BNP draws up post-poll movement strategy
After having failed to force the government to postpone the January 5 election in the face of a massive crackdown, the main Opposition BNP is redrawing its strategy to launch a fresh movement. It will include hartal and countrywide organisational tour by BNP chairperson Khaleda Zia to drum up support for a fresh election. According to sources, Khaleda will soon start her tour to encourage her supporters and garner public support against the ruling Awami League to challenge the government’s constitutional legality. As part of the campaign, hartal, agitation, rallies and public meetings will be announced to compel the government to call a fresh election under a non-party caretaker government (CG), the sources said.
BNP standing committee member Mahbubur Rahman told The Independent that hartal will be announced, along with countrywide indefinite blockade, to realise the demand for a fresh election. Khaleda will soon start her countrywide organisational tour to unite BNP supporters and to make public the Awami League’s evil efforts to hang on to power through the farcical election, he added.

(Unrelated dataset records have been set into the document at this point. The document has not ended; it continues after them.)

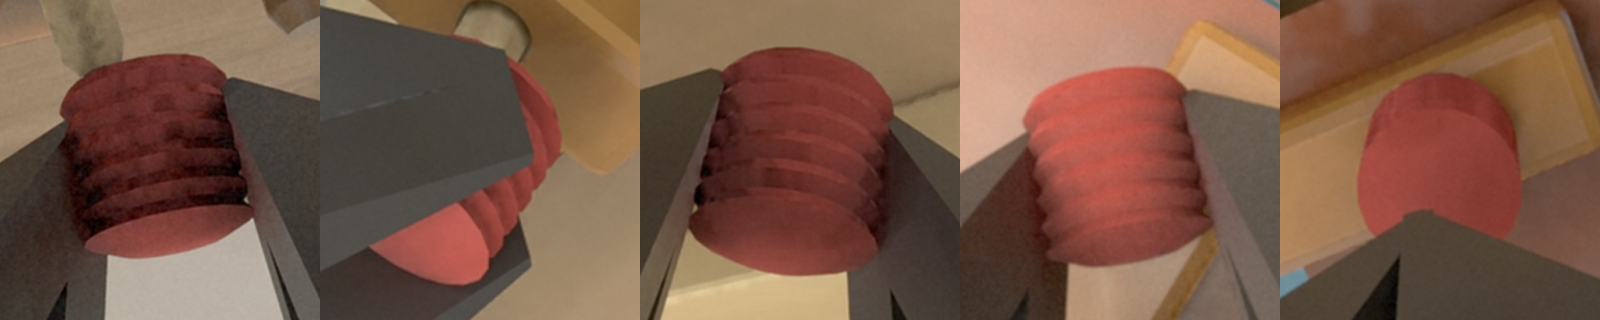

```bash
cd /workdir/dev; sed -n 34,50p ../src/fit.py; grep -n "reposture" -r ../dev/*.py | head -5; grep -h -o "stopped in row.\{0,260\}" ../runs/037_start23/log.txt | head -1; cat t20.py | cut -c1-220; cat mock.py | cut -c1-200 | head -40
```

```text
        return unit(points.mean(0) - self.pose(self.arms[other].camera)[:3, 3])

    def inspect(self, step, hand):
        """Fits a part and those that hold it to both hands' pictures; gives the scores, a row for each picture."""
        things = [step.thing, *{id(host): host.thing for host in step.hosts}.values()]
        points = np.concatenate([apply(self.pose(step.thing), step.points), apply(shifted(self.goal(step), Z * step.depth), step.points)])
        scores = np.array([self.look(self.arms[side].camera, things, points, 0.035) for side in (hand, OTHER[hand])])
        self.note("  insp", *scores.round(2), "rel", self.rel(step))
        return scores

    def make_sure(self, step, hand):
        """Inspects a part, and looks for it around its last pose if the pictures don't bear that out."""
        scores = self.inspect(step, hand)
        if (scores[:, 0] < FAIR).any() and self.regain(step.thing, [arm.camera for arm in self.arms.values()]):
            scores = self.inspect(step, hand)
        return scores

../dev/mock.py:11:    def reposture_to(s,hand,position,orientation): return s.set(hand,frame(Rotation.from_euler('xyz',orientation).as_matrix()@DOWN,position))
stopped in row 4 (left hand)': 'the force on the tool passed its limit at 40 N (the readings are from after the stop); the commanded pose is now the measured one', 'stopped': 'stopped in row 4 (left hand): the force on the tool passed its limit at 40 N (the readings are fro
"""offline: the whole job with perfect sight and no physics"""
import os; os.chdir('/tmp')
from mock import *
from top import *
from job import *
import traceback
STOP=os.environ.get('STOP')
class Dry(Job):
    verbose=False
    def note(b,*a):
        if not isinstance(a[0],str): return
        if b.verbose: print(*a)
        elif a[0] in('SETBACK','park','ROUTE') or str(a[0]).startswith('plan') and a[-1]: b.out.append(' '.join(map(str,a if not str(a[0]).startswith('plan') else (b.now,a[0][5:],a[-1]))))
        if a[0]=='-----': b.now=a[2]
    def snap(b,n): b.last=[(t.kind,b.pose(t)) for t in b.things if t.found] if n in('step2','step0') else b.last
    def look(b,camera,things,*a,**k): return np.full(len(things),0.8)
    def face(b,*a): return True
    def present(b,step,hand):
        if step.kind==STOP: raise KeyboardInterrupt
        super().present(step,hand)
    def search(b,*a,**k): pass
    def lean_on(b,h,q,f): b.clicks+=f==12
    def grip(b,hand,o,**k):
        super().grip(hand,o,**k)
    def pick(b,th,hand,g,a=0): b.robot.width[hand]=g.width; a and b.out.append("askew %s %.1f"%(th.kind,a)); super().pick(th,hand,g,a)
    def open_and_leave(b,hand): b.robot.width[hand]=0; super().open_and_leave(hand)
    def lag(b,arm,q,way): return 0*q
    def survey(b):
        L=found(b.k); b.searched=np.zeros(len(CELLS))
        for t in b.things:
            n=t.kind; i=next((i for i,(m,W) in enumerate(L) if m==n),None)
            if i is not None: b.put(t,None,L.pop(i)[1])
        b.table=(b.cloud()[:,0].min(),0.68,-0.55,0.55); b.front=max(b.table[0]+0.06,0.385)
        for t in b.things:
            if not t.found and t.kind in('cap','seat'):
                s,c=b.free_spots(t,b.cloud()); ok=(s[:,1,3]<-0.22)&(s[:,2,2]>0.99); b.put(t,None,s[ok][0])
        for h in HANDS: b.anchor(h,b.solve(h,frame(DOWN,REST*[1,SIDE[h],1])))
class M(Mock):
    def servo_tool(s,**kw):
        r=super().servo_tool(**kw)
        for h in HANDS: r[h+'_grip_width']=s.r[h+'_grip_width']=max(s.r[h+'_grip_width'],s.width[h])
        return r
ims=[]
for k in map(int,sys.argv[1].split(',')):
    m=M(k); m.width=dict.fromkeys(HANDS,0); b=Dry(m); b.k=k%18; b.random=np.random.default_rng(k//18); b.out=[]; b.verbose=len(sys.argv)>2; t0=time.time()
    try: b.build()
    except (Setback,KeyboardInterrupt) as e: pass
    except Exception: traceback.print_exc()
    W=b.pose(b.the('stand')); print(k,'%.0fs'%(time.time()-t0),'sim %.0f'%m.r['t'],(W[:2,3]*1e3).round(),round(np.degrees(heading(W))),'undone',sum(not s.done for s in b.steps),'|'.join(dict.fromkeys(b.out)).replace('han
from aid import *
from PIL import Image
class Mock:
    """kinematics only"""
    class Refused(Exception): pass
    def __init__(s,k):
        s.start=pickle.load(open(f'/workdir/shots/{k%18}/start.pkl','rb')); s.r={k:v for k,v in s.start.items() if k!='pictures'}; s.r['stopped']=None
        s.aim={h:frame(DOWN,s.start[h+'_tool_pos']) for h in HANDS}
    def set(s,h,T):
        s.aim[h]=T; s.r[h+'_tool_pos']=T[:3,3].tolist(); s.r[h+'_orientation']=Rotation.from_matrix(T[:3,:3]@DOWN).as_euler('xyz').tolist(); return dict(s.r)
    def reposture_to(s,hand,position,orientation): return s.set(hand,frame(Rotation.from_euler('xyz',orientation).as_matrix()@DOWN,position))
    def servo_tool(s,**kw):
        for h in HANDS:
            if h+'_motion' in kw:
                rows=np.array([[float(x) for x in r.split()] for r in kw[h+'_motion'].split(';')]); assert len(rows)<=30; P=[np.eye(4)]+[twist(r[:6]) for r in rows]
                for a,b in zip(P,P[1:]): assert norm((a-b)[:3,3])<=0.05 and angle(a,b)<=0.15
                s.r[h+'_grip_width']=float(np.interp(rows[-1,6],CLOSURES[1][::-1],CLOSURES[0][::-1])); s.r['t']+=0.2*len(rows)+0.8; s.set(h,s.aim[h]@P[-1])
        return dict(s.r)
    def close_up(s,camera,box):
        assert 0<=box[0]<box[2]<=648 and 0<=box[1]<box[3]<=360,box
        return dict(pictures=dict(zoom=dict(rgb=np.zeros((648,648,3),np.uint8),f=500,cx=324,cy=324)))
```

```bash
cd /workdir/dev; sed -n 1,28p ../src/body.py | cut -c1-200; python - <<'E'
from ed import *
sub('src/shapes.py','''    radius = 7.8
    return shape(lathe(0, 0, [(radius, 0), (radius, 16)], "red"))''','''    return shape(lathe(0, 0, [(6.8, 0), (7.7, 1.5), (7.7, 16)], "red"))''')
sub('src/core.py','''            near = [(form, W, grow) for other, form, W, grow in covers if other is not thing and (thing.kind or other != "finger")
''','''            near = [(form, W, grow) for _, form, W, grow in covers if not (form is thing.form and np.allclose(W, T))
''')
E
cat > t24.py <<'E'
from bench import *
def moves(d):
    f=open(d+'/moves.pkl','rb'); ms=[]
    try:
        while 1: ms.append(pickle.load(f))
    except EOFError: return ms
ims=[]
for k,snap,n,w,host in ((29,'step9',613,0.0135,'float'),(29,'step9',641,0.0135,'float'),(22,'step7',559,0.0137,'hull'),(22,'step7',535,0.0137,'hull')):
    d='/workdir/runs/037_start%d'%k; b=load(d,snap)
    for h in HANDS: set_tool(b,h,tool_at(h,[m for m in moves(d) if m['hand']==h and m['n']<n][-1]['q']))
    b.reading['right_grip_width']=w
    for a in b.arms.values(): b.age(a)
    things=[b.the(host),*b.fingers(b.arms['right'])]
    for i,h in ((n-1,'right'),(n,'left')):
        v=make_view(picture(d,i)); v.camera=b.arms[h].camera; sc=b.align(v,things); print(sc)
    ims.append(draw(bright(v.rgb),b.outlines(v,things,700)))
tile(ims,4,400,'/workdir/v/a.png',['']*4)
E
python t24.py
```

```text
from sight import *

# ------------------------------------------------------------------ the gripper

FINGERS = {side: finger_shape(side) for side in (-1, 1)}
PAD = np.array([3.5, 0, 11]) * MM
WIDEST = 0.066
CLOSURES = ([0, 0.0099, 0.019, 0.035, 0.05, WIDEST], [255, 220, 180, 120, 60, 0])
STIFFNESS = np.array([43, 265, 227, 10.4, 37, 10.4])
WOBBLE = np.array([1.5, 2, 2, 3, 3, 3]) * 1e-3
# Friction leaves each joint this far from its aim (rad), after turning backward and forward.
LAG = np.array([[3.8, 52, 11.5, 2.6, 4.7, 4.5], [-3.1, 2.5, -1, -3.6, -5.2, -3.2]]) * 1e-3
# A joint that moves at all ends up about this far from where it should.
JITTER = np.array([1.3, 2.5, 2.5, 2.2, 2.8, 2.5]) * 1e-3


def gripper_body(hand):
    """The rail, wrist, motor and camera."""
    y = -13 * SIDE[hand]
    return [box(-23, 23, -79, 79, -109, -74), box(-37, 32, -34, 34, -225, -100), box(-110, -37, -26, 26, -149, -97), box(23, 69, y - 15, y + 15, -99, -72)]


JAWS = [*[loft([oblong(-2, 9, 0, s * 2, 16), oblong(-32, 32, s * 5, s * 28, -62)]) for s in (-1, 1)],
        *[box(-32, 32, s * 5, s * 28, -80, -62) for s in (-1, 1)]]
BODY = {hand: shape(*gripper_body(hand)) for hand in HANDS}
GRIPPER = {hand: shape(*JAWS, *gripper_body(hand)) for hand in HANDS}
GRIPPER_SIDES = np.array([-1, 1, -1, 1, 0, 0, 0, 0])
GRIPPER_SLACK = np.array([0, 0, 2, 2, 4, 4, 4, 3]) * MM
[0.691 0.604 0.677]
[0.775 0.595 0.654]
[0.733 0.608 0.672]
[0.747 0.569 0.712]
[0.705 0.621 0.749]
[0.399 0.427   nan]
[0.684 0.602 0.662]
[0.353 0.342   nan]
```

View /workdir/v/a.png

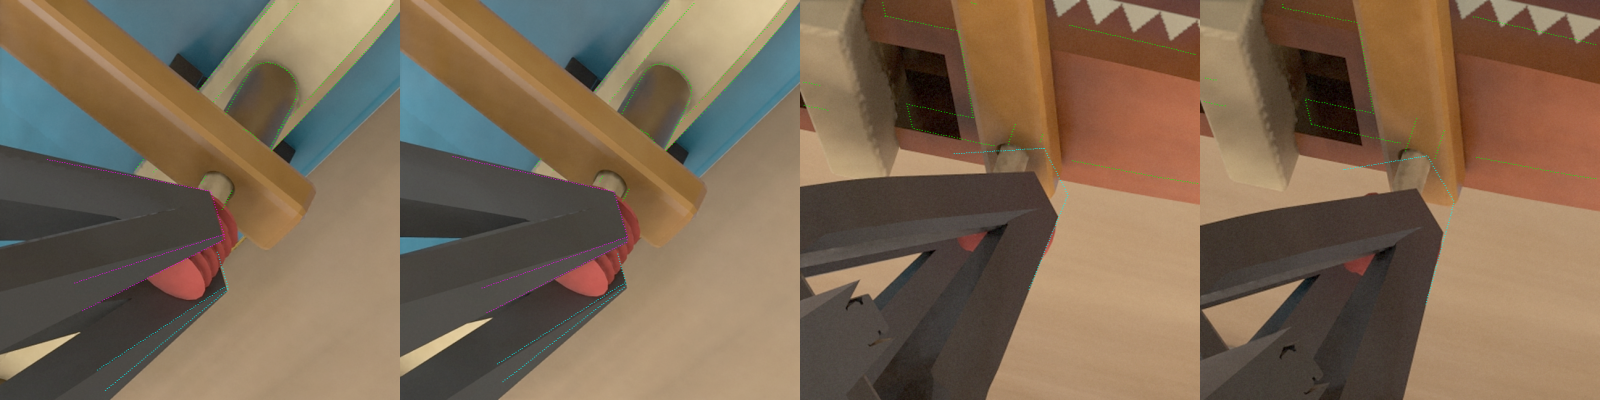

Rahman said though the government is claiming that the voter turnout in the 10th parliamentary election was 40 per cent, the actual figure was close to 10 per cent. The government has staged the farcical general election by keeping Khaleda in confinement, he alleged.
In a democracy, no political party is allowed to run a country on the mandate of so few voters, Rahman said, adding that the Awami League has no moral right to govern the nation.
The BNP is contemplating announcing a 72-hour countrywide hartal next week, so that the government is forced to announce a fresh election within January 24, which happens to be the last business day of the Ninth Parliament. Several leaders of the 18-Party Alliance said the political existence of the BNP and its alliance partners will be at stake if they step aside from the ongoing anti-government movement.
Sources said the BNP wants to adopt a go-slow policy, while its alliance partners want to pursue the course of a harsher anti-government campaign, so that the international community is forced to intervene to oust the government from power.
The party is also keeping close relations with diplomats of influential countries in the hope that they would not endorse the government elected through a non-participatory election. Some Opposition leaders, however, observed that the party had relied too much on foreign diplomats, instead of its grass-roots level leaders in pressing their demand, which ultimately resulted in the failure to gear up the anti-government movement.
When asked, Mahbubur Rahman, former Chief of the Army Staff, admitted
so much. He said they have not been able to force the government to postpone the 10th parliamentary election through their movement.
“We wanted to wage an intensive movement, but the government’s autocratic attitude foiled all our efforts. By violating all democratic norms, the government arrested almost all our senior leaders, shut down our party office and started a massive crackdown on our activists across the country. They also confined our party chief in her house by force,” he added.
According to party insiders, the Opposition would wait for the response of the international community to the government elected through the lopsided election and afterwards define their movement strategy. If the international community exerts pressure on the AL-led government to hold another parliamentary poll, the BNP will launch its movement to realise its demand for a fresh election under a non-party CG oversight, they noted.